The NRRE_preC⁻ phenotype of the CH variant of HBV.

The CH variant of HBV contains mutations in one of the two half-sites of the NRRE_preC (Fig. 1B). When we introduced these two point mutations into the HBV genome, we found that synthesis of pregenomic RNA and viral DNA increased approximately twofold while preC RNA accumulation remained similar to that in the wild type (Fig. 8). Others have reported either reduced synthesis of preC RNA and secretion of HBV e antigen but no effect on synthesis of pregenomic RNA (9, 21, 45), activation of pregenomic RNA synthesis (38), no effect on viral DNA synthesis (21), or increased viral DNA synthesis (9, 38, 45). These discrepancies may be attributed to the use of different subtypes of HBV (ayw, adw2, and adr), plasmid constructs (monomer, dimer, and 1.2-mer), and hepatoma cell lines (HepG2 and Huh7).

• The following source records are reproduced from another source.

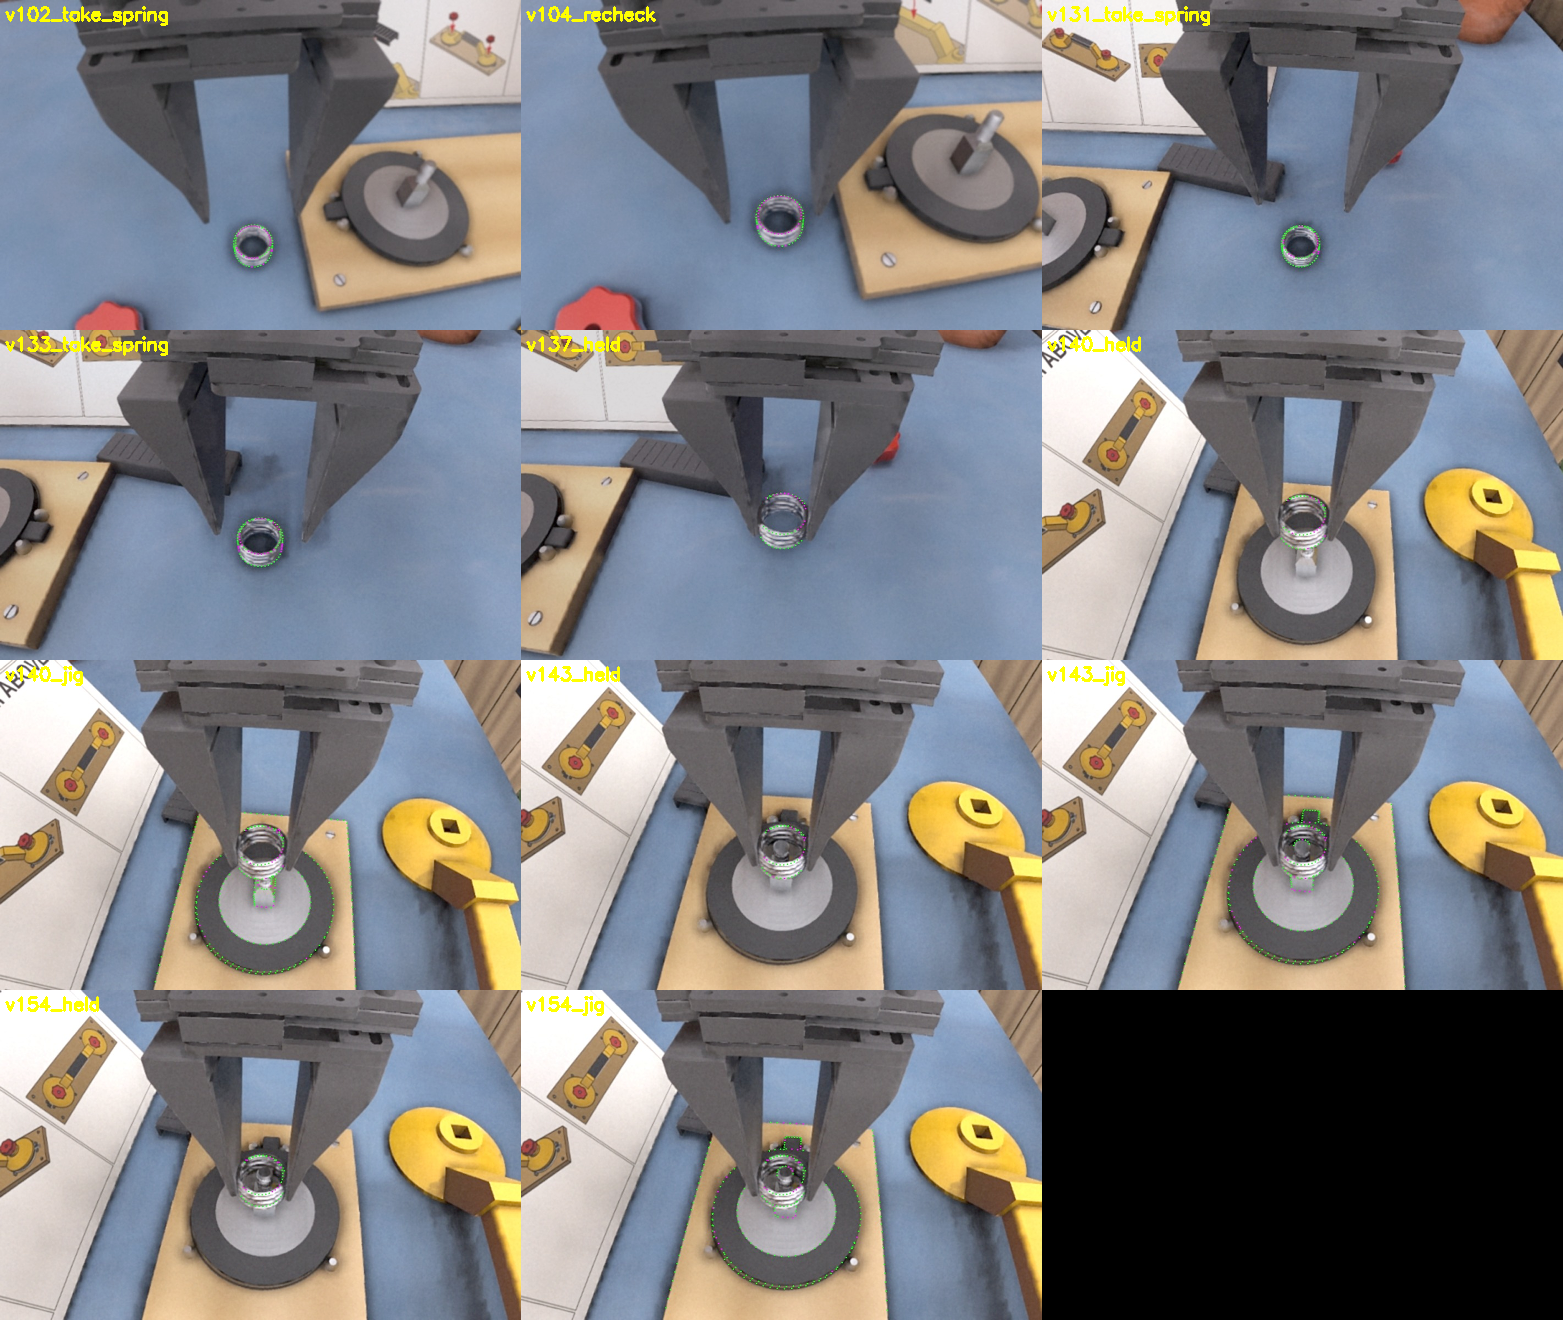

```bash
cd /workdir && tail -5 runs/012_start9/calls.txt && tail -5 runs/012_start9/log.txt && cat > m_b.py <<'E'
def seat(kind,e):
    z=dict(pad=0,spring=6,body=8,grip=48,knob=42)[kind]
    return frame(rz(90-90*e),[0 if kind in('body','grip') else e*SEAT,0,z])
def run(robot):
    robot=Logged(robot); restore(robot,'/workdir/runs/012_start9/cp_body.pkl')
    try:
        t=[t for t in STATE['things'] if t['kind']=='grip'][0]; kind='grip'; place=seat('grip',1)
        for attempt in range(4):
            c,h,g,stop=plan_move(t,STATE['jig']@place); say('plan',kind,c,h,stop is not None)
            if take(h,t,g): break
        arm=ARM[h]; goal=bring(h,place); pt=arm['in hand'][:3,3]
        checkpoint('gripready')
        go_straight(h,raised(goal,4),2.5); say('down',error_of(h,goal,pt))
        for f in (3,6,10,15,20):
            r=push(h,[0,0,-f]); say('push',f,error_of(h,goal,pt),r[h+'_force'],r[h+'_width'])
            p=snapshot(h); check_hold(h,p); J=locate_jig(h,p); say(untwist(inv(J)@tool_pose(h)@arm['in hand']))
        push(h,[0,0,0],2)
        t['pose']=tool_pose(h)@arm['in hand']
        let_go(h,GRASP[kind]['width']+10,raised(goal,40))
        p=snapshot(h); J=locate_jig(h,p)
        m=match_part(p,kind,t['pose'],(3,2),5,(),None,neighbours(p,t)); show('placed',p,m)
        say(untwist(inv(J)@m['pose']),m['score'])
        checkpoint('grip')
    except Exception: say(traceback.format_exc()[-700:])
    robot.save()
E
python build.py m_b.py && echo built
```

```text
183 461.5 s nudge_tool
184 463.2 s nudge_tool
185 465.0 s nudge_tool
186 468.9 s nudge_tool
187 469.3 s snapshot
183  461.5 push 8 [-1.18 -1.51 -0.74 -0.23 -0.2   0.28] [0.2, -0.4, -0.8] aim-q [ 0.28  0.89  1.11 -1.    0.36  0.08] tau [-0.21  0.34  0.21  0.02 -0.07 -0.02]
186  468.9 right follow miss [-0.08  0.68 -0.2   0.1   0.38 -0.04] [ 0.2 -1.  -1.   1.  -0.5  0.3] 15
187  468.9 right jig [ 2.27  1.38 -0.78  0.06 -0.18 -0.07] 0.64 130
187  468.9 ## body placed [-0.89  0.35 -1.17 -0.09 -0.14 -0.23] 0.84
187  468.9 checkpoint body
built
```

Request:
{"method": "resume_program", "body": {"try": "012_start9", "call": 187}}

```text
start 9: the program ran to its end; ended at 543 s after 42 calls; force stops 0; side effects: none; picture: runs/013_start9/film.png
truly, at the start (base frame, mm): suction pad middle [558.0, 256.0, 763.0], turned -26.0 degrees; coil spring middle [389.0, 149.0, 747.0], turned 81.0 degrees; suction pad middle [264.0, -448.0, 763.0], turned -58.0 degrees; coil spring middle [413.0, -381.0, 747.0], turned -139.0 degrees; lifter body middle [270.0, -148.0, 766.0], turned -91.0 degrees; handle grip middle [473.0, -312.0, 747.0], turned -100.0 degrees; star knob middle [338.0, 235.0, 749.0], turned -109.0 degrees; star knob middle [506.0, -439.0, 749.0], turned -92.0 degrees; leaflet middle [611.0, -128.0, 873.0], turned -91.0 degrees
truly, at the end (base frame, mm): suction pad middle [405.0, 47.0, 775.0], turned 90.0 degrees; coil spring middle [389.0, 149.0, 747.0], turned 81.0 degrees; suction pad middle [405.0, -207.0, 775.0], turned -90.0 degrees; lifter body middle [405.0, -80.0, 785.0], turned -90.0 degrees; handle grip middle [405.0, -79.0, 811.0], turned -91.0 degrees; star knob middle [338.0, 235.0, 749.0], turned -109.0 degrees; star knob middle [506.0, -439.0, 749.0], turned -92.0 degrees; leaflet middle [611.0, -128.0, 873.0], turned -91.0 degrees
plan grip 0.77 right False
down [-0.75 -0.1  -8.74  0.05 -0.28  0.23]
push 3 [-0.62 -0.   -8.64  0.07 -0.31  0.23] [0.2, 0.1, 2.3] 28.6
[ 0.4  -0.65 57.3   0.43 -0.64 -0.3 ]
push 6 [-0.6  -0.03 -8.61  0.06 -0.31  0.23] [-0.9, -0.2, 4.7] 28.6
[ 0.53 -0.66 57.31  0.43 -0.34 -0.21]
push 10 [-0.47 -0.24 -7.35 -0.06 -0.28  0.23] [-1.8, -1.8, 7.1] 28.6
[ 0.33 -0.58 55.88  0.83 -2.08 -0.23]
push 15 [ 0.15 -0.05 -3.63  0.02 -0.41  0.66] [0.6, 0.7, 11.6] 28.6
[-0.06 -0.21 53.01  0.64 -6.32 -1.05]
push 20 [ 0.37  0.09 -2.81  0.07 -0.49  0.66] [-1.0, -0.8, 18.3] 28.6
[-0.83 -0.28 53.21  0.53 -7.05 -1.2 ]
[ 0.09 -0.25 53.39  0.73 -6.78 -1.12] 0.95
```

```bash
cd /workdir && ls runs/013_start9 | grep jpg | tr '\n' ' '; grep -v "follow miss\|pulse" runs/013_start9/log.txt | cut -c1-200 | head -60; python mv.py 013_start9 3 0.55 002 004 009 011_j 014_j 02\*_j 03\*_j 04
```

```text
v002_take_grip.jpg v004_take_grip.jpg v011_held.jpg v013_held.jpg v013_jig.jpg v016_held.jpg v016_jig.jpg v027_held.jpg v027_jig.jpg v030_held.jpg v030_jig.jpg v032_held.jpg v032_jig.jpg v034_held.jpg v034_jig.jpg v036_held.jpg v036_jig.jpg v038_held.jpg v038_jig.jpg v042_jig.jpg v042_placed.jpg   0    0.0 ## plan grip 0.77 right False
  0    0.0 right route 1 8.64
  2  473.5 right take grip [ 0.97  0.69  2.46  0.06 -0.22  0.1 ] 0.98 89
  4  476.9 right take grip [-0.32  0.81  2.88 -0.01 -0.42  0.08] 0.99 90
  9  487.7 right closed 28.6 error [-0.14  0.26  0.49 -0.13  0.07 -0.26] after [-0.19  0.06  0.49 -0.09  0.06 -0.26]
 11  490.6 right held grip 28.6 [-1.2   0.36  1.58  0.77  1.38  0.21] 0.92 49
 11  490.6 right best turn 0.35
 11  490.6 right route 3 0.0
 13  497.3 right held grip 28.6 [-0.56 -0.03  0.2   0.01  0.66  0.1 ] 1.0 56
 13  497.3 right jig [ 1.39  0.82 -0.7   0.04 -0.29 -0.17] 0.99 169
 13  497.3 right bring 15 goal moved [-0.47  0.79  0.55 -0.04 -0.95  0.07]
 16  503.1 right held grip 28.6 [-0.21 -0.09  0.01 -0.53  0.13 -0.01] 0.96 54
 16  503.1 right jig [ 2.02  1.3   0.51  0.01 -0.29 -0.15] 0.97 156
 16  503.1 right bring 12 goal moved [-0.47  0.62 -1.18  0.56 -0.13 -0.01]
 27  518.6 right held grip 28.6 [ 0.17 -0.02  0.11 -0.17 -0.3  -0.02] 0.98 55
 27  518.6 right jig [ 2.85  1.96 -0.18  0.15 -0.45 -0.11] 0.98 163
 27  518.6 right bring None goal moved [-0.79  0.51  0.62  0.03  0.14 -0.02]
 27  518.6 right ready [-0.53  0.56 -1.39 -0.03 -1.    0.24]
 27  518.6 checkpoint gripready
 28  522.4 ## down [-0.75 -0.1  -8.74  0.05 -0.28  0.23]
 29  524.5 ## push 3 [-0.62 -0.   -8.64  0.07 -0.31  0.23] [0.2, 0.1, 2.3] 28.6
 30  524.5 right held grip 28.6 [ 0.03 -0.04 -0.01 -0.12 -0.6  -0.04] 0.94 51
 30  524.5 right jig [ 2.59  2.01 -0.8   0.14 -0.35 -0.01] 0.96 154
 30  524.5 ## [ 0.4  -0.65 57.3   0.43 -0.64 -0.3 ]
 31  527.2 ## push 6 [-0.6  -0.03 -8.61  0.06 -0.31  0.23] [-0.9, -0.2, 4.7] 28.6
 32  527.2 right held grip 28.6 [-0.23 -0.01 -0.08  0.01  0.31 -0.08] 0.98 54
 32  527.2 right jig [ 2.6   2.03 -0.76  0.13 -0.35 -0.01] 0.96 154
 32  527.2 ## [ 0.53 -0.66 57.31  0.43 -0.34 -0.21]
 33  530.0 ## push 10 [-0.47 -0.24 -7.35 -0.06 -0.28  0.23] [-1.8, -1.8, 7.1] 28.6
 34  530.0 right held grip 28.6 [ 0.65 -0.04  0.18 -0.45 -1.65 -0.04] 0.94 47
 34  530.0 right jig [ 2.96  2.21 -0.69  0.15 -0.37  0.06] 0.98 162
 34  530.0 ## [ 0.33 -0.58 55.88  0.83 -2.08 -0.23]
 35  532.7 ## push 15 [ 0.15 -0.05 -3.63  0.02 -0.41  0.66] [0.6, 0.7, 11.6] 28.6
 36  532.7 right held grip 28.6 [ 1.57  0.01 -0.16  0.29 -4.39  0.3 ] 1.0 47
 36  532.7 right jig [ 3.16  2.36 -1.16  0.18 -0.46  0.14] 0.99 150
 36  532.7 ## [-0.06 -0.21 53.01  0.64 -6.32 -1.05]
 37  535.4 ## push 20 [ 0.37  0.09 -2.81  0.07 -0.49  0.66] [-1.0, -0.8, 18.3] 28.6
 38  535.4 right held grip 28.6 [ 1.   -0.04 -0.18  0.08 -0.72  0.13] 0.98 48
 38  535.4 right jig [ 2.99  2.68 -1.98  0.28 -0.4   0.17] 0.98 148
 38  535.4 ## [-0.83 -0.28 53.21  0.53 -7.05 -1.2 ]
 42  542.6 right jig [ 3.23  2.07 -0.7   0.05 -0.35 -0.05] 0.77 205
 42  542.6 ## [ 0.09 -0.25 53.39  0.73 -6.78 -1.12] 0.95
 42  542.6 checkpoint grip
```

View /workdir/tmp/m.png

We also studied the responses of the CH variant genome to overexpression of PPARα-RXRα in the presence of their ligands. The CH variant was found to exhibit a phenotype similar to, but less severe than, that of our artificial NRRE_preC mutant, with pregenomic RNA synthesis being reduced approximately twofold and viral DNA synthesis being largely unaffected (Fig. 8). The less severe phenotype may be attributed to the following facts: (i) the CH variant still retains binding by HNF4α in its NRRE_preC (Fig. 7), while our NRRE_preC mutations abolish HNF4α binding as well (Fig. 2B); (ii) the mutations in the CH variant create a new HNF1 binding site in NRRE_preC (34); and (iii) the mutations in the CH variant also led to changes in two of the amino acids in the X protein (34).

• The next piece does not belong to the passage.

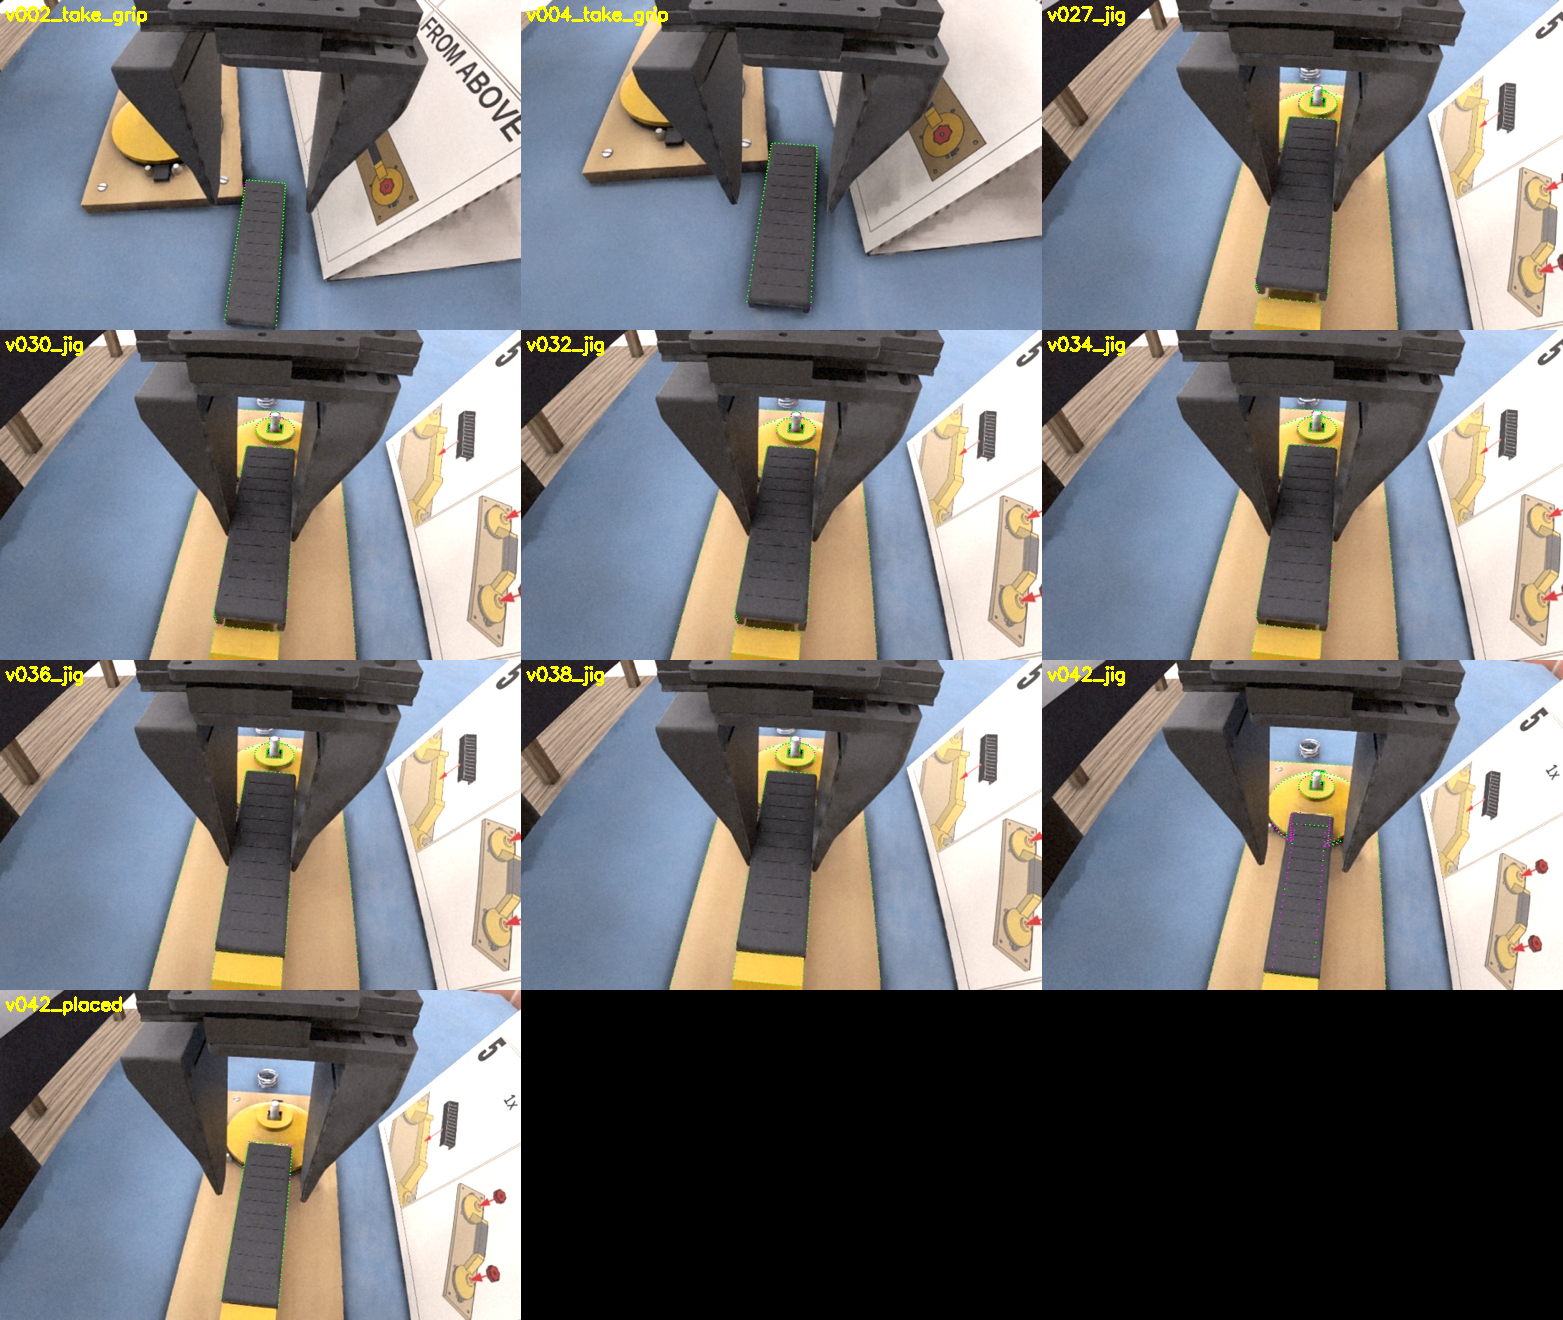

We have shown here dependence on a functional NRRE_preC in PPARα-RXRα-mediated activation of viral RNA and DNA synthesis. Thus, the low level of responsiveness of the CH variant to PPARα-RXRα is likely due, at least in part, to inactivation of NRRE_preC. Presumably, this nonresponsiveness to PPARs confers some advantage on the CH variant for maintaining its presence in hepatocytes. For example, many physiological and environmental changes and exposure to peroxisome proliferators and other compounds which can function as ligands for PPARs may upregulate the synthesis and activity of PPARs in hepatocytes. In wild-type HBV infection, this will result in elevated synthesis of viral RNA, protein, and DNA. The increased synthesis of viral C protein and its display on the cell surface may render the hepatocytes more vulnerable to the host immune system. With mutated NRRE_preC, the CH variant can avoid this upregulation of its replication and thus retain the chronicity of its infection.

In summary, we conclude that NRRE_preC and NRRE_enhI are important positive regulatory elements for HBV gene expression and replication. These NRREs differentially regulate transcription from various viral promoters to facilitate efficient nucleocapsid formation and virion production. PPAR-RXR and their ligands increase synthesis of both the pregenomic RNA and viral DNA. Analysis of artificial NRRE mutants and a naturally occurring NRRE mutant suggests that this activation is largely dependent on the function of NRRE_preC.